Evaluation of sequential solvent and thermal extraction followed by analytical pyrolysis for chemical characterization of carbonaceous particulate matter

A stepwise analytical protocol is presented for recognition of uncharacterized organic chemical entities comprising carbonaceous air particulate matter (PM). In this method, thermal treatment of PM samples starts with thermal extraction (TE) using temperatures below 300 °C to evolve volatile low molecular weight (LMW) chemicals followed by pyrolysis (Py) of non-volatile high molecular weight (HMW) compounds to yield signature patterns of their decomposition products. Both volatile species and pyrolyzed products are characterized using gas chromatography (GC) with a mass spectrometric (MS) detection.

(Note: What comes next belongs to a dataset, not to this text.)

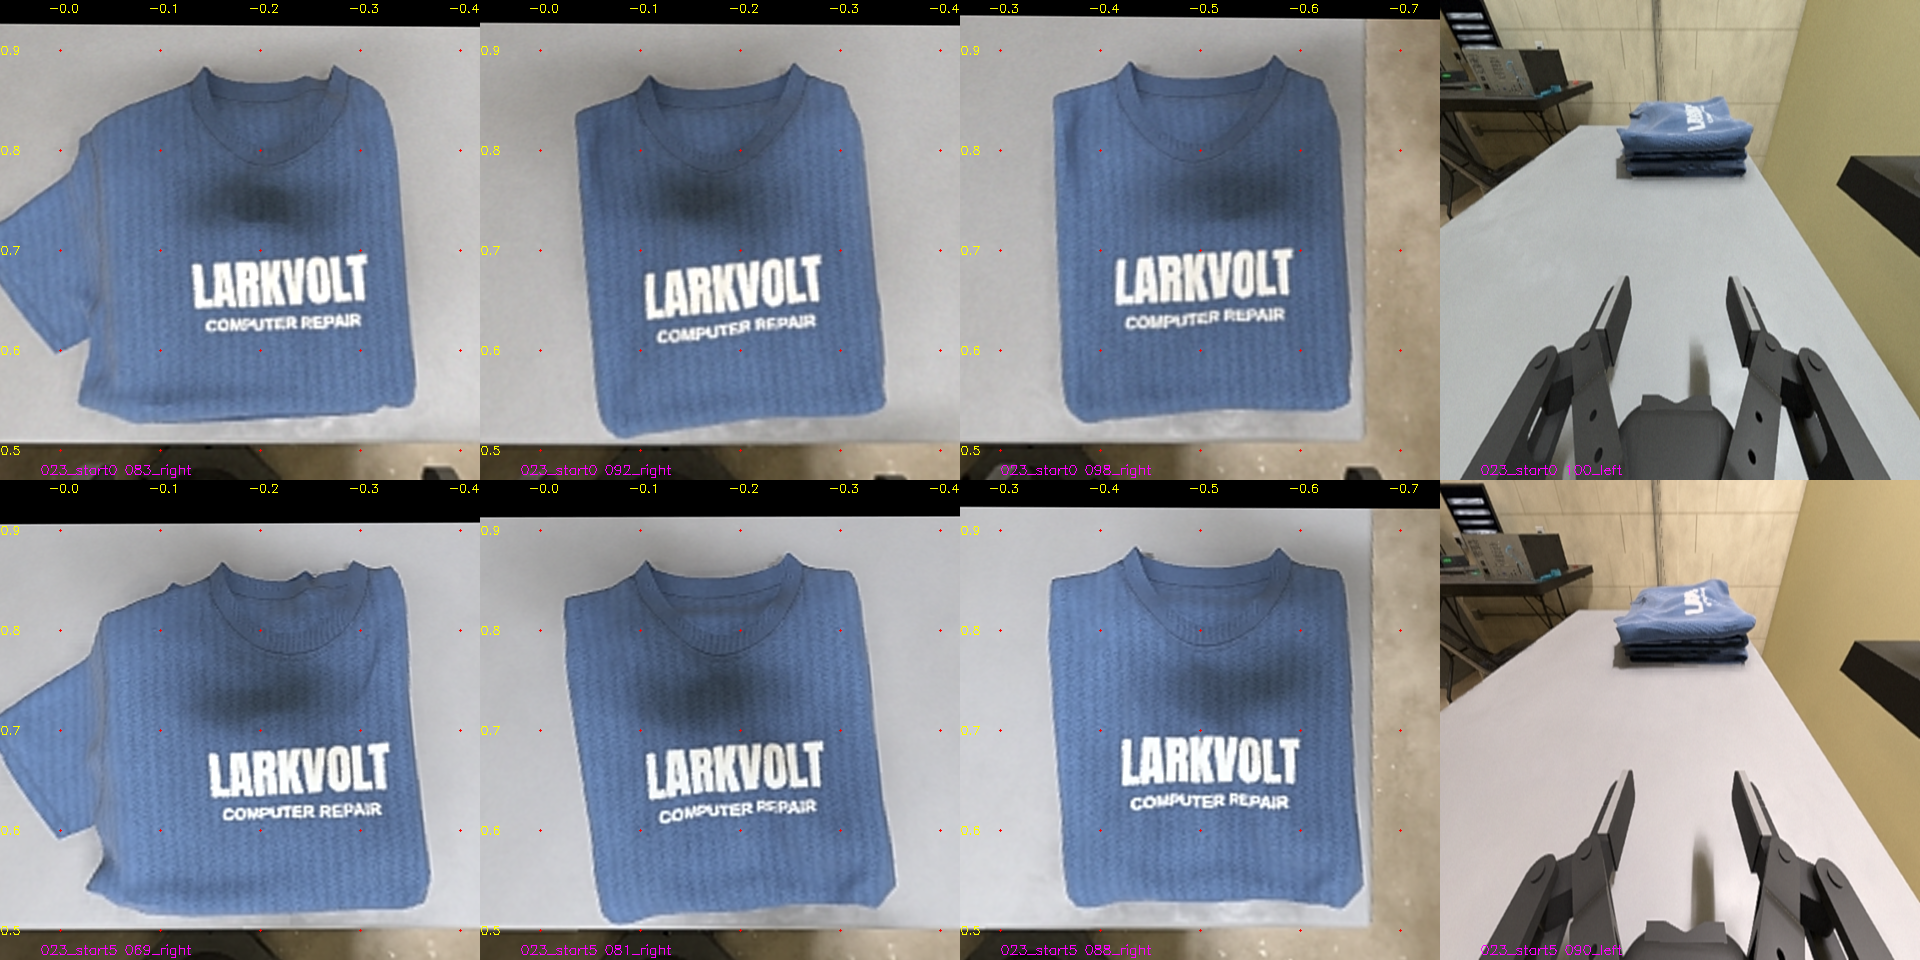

The efficacy of sequential TE (at 200 and 300 °C) and Py (at 400, 500, 600, 700, 800, 900 and 1000 °C) was demonstrated on a defined mixture of LMW species and non-volatile polystyrene, a model HMW compound. When a solid matrix, in a form of silica or graphite particles, was introduced to this system, we determined that a solvent extraction (SE) applied prior to a sequential TE/Py-GC/MS sample analysis was an essential step to eliminate the analyte–matrix interactions, which hindered the vaporization of LMW compounds from a solid matrix resulting in a poor TE/Py separation. This SE/TE/Py-GC/MS method was then successfully applied to PM samples representing real-world PM matrices to discover several novel features of PM composition. HMW species were observed in both water-soluble (extracts) and unextractable (solid residues after an exhaustive solvent extraction) fractions of wood smoke and urban PM. The species evolving upon pyrolysis were associated with the corresponding precursor polymers, such as oxidized fragments of lignin, polysaccharides and lipids, in wood smoke PM and non-volatile anthropogenic hydrocarbons in urban PM. The proposed sequential SE/TE/Py-GC/MS protocol is capable of revealing otherwise unobserved chemical components while providing useful information on their interactions within a complex and poorly characterized PM matrix. Signature SE/TE/Py profiles, i.e., PM “fingerprints,” provided by our approach may prove useful in source apportionment studies.